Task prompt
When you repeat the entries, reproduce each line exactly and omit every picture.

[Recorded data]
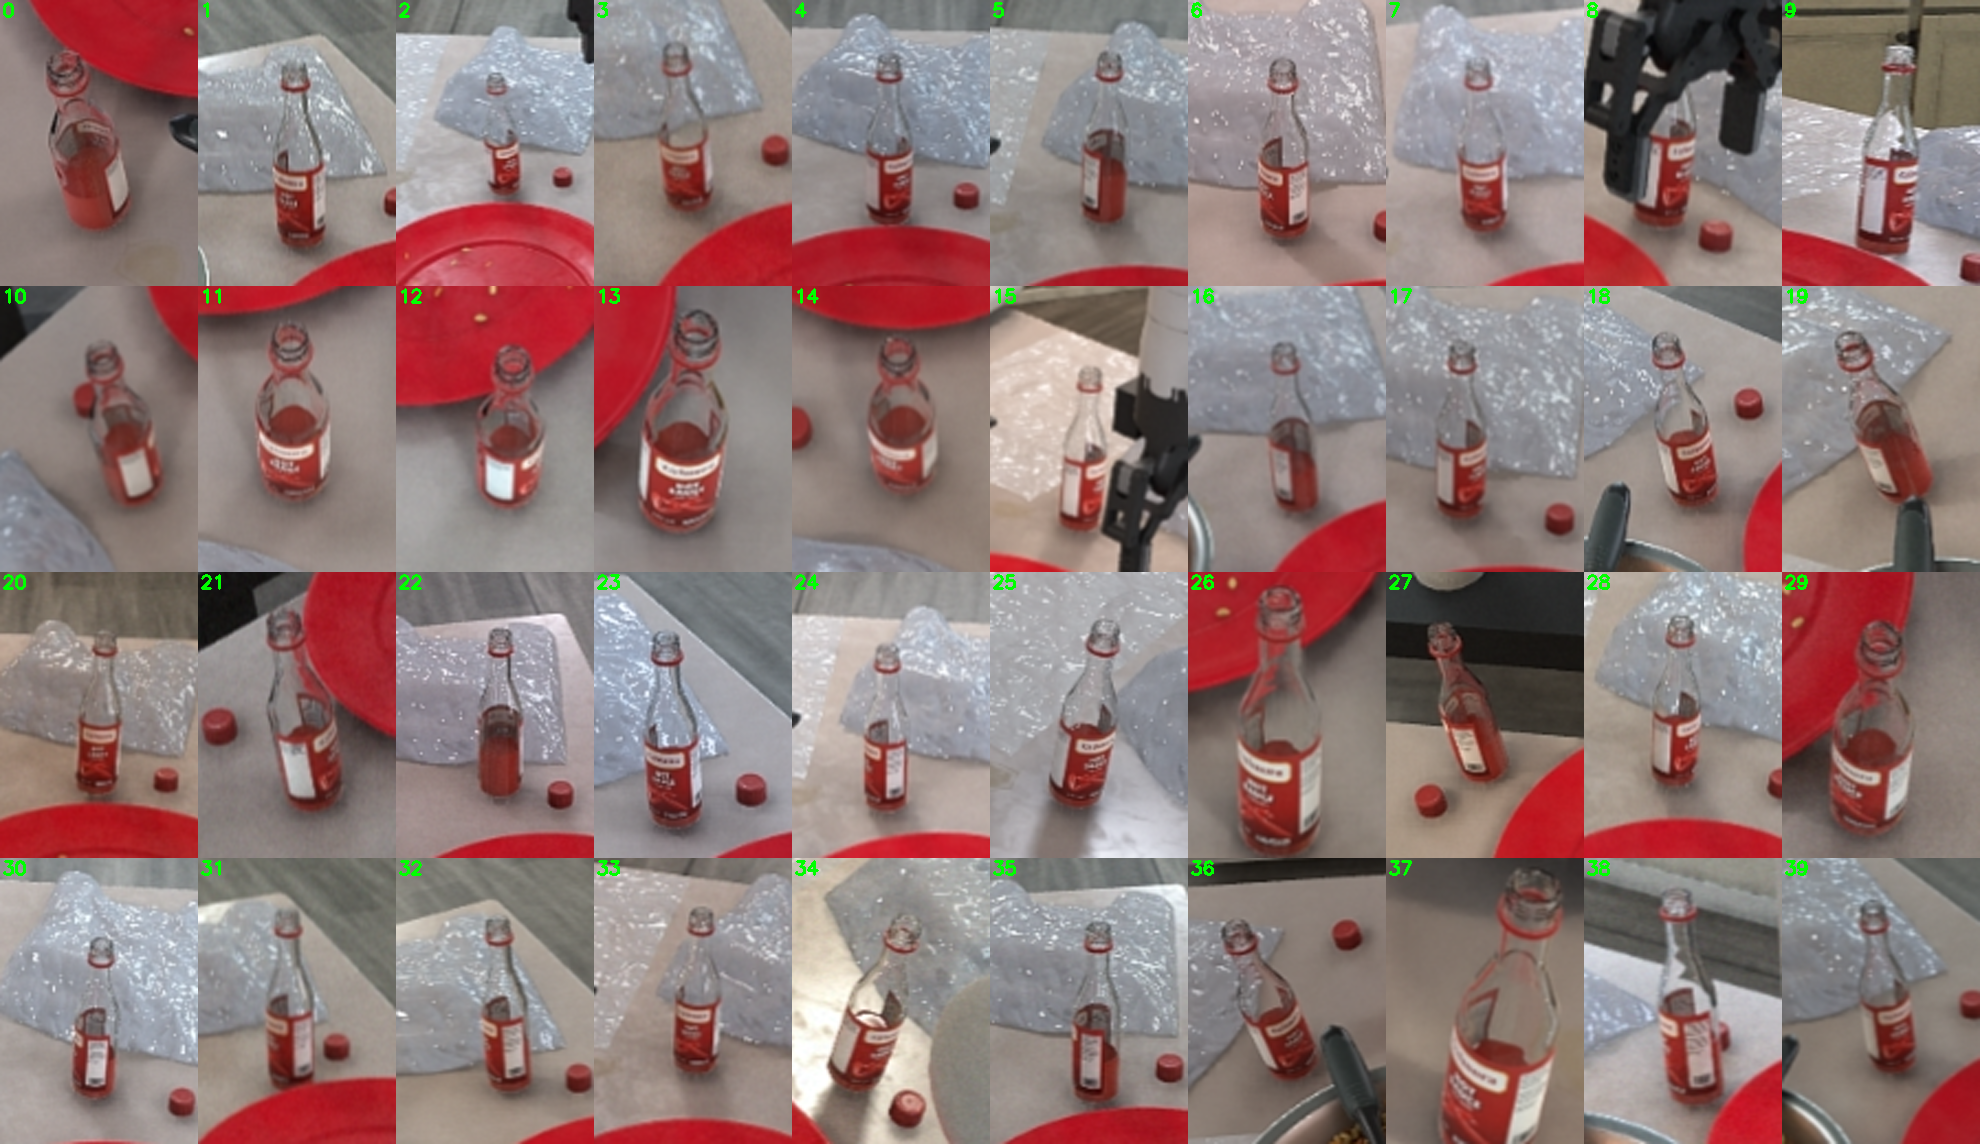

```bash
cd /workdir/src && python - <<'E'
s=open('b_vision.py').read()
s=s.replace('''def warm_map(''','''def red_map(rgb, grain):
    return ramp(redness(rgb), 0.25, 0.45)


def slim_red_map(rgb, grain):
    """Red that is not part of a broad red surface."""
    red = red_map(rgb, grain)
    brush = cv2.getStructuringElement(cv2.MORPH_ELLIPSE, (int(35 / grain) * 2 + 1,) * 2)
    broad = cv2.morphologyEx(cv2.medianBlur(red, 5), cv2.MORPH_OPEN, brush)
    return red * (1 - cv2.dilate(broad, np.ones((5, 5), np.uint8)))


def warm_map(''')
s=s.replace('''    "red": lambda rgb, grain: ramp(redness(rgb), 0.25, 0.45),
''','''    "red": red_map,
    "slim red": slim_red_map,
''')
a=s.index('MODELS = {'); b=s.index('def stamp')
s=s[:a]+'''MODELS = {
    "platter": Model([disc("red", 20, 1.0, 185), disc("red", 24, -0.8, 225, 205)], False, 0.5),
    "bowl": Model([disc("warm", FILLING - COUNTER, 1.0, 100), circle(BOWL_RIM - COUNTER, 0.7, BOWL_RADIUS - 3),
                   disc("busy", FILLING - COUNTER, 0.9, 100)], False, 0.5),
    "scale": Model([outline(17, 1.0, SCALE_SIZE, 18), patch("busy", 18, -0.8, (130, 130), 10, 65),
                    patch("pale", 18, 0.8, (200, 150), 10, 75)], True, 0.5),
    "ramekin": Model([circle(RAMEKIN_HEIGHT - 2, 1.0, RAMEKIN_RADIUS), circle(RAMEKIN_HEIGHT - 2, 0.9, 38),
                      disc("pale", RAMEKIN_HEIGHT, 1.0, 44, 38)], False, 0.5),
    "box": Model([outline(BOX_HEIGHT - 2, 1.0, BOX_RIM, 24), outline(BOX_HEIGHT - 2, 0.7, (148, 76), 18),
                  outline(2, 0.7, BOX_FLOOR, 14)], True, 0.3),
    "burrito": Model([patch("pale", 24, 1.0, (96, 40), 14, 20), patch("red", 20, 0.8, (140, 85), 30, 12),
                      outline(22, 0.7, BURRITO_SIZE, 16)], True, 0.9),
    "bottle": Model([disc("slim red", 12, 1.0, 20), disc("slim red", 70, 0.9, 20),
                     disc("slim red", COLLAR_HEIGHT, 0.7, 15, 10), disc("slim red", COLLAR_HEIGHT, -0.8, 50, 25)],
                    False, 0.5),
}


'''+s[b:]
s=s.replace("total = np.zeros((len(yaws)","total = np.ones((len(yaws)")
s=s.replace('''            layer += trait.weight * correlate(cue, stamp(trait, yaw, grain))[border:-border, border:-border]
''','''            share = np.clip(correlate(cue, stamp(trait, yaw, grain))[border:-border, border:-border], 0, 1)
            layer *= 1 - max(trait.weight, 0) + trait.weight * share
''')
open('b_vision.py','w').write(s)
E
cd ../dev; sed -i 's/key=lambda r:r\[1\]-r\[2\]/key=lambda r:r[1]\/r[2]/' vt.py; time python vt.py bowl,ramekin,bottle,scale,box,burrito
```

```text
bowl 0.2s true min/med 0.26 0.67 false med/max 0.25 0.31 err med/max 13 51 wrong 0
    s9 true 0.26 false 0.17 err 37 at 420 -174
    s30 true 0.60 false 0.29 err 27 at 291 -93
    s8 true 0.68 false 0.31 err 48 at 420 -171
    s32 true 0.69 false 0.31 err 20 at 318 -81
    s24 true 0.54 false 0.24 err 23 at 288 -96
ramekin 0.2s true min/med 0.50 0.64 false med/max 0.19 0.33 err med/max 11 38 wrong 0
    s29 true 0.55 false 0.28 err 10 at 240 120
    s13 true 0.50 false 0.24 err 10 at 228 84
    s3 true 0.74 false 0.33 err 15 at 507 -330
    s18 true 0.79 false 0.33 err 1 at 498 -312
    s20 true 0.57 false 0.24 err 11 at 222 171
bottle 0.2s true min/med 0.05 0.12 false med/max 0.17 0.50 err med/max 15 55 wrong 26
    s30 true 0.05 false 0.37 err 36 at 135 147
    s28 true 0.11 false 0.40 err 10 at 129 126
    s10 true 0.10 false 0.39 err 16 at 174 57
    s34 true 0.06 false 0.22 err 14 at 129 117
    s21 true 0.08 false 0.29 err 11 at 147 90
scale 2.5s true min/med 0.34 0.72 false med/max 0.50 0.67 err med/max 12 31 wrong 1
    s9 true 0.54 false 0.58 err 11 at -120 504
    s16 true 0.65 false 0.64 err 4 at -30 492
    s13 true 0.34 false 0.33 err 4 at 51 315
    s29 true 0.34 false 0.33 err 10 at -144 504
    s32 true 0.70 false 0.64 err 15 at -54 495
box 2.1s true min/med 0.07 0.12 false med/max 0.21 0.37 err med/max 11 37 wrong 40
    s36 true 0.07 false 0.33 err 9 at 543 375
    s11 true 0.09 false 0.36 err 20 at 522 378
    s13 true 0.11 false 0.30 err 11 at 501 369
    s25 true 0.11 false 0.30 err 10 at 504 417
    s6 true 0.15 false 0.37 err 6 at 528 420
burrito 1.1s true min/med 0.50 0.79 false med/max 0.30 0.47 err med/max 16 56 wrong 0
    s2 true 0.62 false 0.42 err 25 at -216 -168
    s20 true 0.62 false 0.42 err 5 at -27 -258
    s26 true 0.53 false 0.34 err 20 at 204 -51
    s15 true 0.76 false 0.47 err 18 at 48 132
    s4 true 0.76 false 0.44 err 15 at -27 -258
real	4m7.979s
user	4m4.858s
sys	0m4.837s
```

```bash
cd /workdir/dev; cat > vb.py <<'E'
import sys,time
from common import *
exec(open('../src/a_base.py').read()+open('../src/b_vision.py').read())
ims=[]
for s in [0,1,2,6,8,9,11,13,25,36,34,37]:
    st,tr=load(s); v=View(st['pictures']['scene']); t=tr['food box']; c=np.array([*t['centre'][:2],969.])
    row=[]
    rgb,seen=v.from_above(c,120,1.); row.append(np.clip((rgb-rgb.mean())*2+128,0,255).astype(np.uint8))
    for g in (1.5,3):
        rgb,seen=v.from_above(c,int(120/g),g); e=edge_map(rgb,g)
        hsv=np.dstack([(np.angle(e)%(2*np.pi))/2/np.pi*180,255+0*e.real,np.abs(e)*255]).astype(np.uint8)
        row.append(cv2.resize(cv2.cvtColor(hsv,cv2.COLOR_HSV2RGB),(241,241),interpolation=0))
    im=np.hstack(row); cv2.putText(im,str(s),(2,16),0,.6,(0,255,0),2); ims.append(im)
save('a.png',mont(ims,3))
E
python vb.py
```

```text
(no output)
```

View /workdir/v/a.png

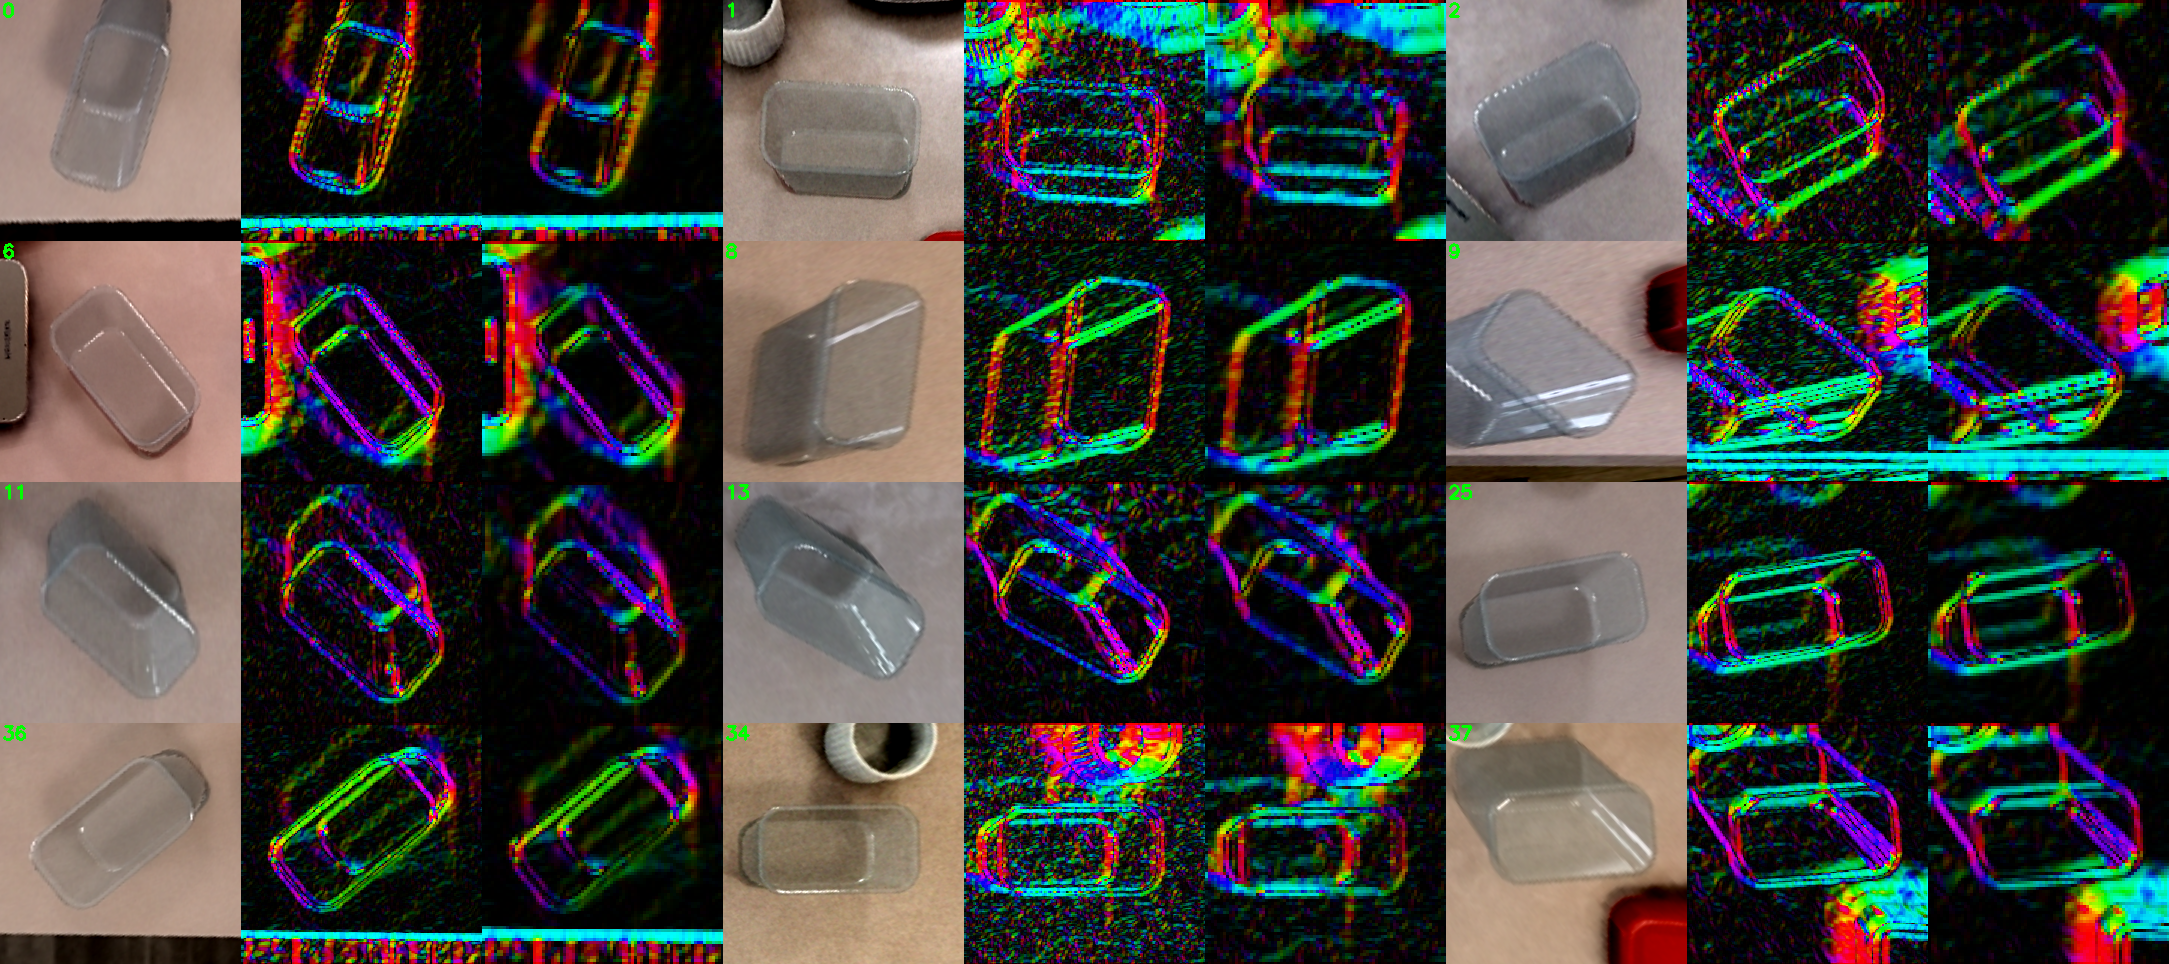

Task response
```bash
cd /workdir/src && python - <<'E'
s=open('b_vision.py').read()
s=s.replace('''def warm_map(''','''def red_map(rgb, grain):
    return ramp(redness(rgb), 0.25, 0.45)


def slim_red_map(rgb, grain):
    """Red that is not part of a broad red surface."""
    red = red_map(rgb, grain)
    brush = cv2.getStructuringElement(cv2.MORPH_ELLIPSE, (int(35 / grain) * 2 + 1,) * 2)
    broad = cv2.morphologyEx(cv2.medianBlur(red, 5), cv2.MORPH_OPEN, brush)
    return red * (1 - cv2.dilate(broad, np.ones((5, 5), np.uint8)))


def warm_map(''')
s=s.replace('''    "red": lambda rgb, grain: ramp(redness(rgb), 0.25, 0.45),
''','''    "red": red_map,
    "slim red": slim_red_map,
''')
a=s.index('MODELS = {'); b=s.index('def stamp')
s=s[:a]+'''MODELS = {
    "platter": Model([disc("red", 20, 1.0, 185), disc("red", 24, -0.8, 225, 205)], False, 0.5),
    "bowl": Model([disc("warm", FILLING - COUNTER, 1.0, 100), circle(BOWL_RIM - COUNTER, 0.7, BOWL_RADIUS - 3),
                   disc("busy", FILLING - COUNTER, 0.9, 100)], False, 0.5),
    "scale": Model([outline(17, 1.0, SCALE_SIZE, 18), patch("busy", 18, -0.8, (130, 130), 10, 65),
                    patch("pale", 18, 0.8, (200, 150), 10, 75)], True, 0.5),
    "ramekin": Model([circle(RAMEKIN_HEIGHT - 2, 1.0, RAMEKIN_RADIUS), circle(RAMEKIN_HEIGHT - 2, 0.9, 38),
                      disc("pale", RAMEKIN_HEIGHT, 1.0, 44, 38)], False, 0.5),
    "box": Model([outline(BOX_HEIGHT - 2, 1.0, BOX_RIM, 24), outline(BOX_HEIGHT - 2, 0.7, (148, 76), 18),
                  outline(2, 0.7, BOX_FLOOR, 14)], True, 0.3),
    "burrito": Model([patch("pale", 24, 1.0, (96, 40), 14, 20), patch("red", 20, 0.8, (140, 85), 30, 12),
                      outline(22, 0.7, BURRITO_SIZE, 16)], True, 0.9),
    "bottle": Model([disc("slim red", 12, 1.0, 20), disc("slim red", 70, 0.9, 20),
                     disc("slim red", COLLAR_HEIGHT, 0.7, 15, 10), disc("slim red", COLLAR_HEIGHT, -0.8, 50, 25)],
                    False, 0.5),
}


'''+s[b:]
s=s.replace("total = np.zeros((len(yaws)","total = np.ones((len(yaws)")
s=s.replace('''            layer += trait.weight * correlate(cue, stamp(trait, yaw, grain))[border:-border, border:-border]
''','''            share = np.clip(correlate(cue, stamp(trait, yaw, grain))[border:-border, border:-border], 0, 1)
            layer *= 1 - max(trait.weight, 0) + trait.weight * share
''')
open('b_vision.py','w').write(s)
E
cd ../dev; sed -i 's/key=lambda r:r\[1\]-r\[2\]/key=lambda r:r[1]\/r[2]/' vt.py; time python vt.py bowl,ramekin,bottle,scale,box,burrito
```

```text
bowl 0.2s true min/med 0.26 0.67 false med/max 0.25 0.31 err med/max 13 51 wrong 0
    s9 true 0.26 false 0.17 err 37 at 420 -174
    s30 true 0.60 false 0.29 err 27 at 291 -93
    s8 true 0.68 false 0.31 err 48 at 420 -171
    s32 true 0.69 false 0.31 err 20 at 318 -81
    s24 true 0.54 false 0.24 err 23 at 288 -96
ramekin 0.2s true min/med 0.50 0.64 false med/max 0.19 0.33 err med/max 11 38 wrong 0
    s29 true 0.55 false 0.28 err 10 at 240 120
    s13 true 0.50 false 0.24 err 10 at 228 84
    s3 true 0.74 false 0.33 err 15 at 507 -330
    s18 true 0.79 false 0.33 err 1 at 498 -312
    s20 true 0.57 false 0.24 err 11 at 222 171
bottle 0.2s true min/med 0.05 0.12 false med/max 0.17 0.50 err med/max 15 55 wrong 26
    s30 true 0.05 false 0.37 err 36 at 135 147
    s28 true 0.11 false 0.40 err 10 at 129 126
    s10 true 0.10 false 0.39 err 16 at 174 57
    s34 true 0.06 false 0.22 err 14 at 129 117
    s21 true 0.08 false 0.29 err 11 at 147 90
scale 2.5s true min/med 0.34 0.72 false med/max 0.50 0.67 err med/max 12 31 wrong 1
    s9 true 0.54 false 0.58 err 11 at -120 504
    s16 true 0.65 false 0.64 err 4 at -30 492
    s13 true 0.34 false 0.33 err 4 at 51 315
    s29 true 0.34 false 0.33 err 10 at -144 504
    s32 true 0.70 false 0.64 err 15 at -54 495
box 2.1s true min/med 0.07 0.12 false med/max 0.21 0.37 err med/max 11 37 wrong 40
    s36 true 0.07 false 0.33 err 9 at 543 375
    s11 true 0.09 false 0.36 err 20 at 522 378
    s13 true 0.11 false 0.30 err 11 at 501 369
    s25 true 0.11 false 0.30 err 10 at 504 417
    s6 true 0.15 false 0.37 err 6 at 528 420
burrito 1.1s true min/med 0.50 0.79 false med/max 0.30 0.47 err med/max 16 56 wrong 0
    s2 true 0.62 false 0.42 err 25 at -216 -168
    s20 true 0.62 false 0.42 err 5 at -27 -258
    s26 true 0.53 false 0.34 err 20 at 204 -51
    s15 true 0.76 false 0.47 err 18 at 48 132
    s4 true 0.76 false 0.44 err 15 at -27 -258
real	4m7.979s
user	4m4.858s
sys	0m4.837s
```

```bash
cd /workdir/dev; cat > vb.py <<'E'
import sys,time
from common import *
exec(open('../src/a_base.py').read()+open('../src/b_vision.py').read())
ims=[]
for s in [0,1,2,6,8,9,11,13,25,36,34,37]:
    st,tr=load(s); v=View(st['pictures']['scene']); t=tr['food box']; c=np.array([*t['centre'][:2],969.])
    row=[]
    rgb,seen=v.from_above(c,120,1.); row.append(np.clip((rgb-rgb.mean())*2+128,0,255).astype(np.uint8))
    for g in (1.5,3):
        rgb,seen=v.from_above(c,int(120/g),g); e=edge_map(rgb,g)
        hsv=np.dstack([(np.angle(e)%(2*np.pi))/2/np.pi*180,255+0*e.real,np.abs(e)*255]).astype(np.uint8)
        row.append(cv2.resize(cv2.cvtColor(hsv,cv2.COLOR_HSV2RGB),(241,241),interpolation=0))
    im=np.hstack(row); cv2.putText(im,str(s),(2,16),0,.6,(0,255,0),2); ims.append(im)
save('a.png',mont(ims,3))
E
python vb.py
```

```text
(no output)
```

View /workdir/v/a.png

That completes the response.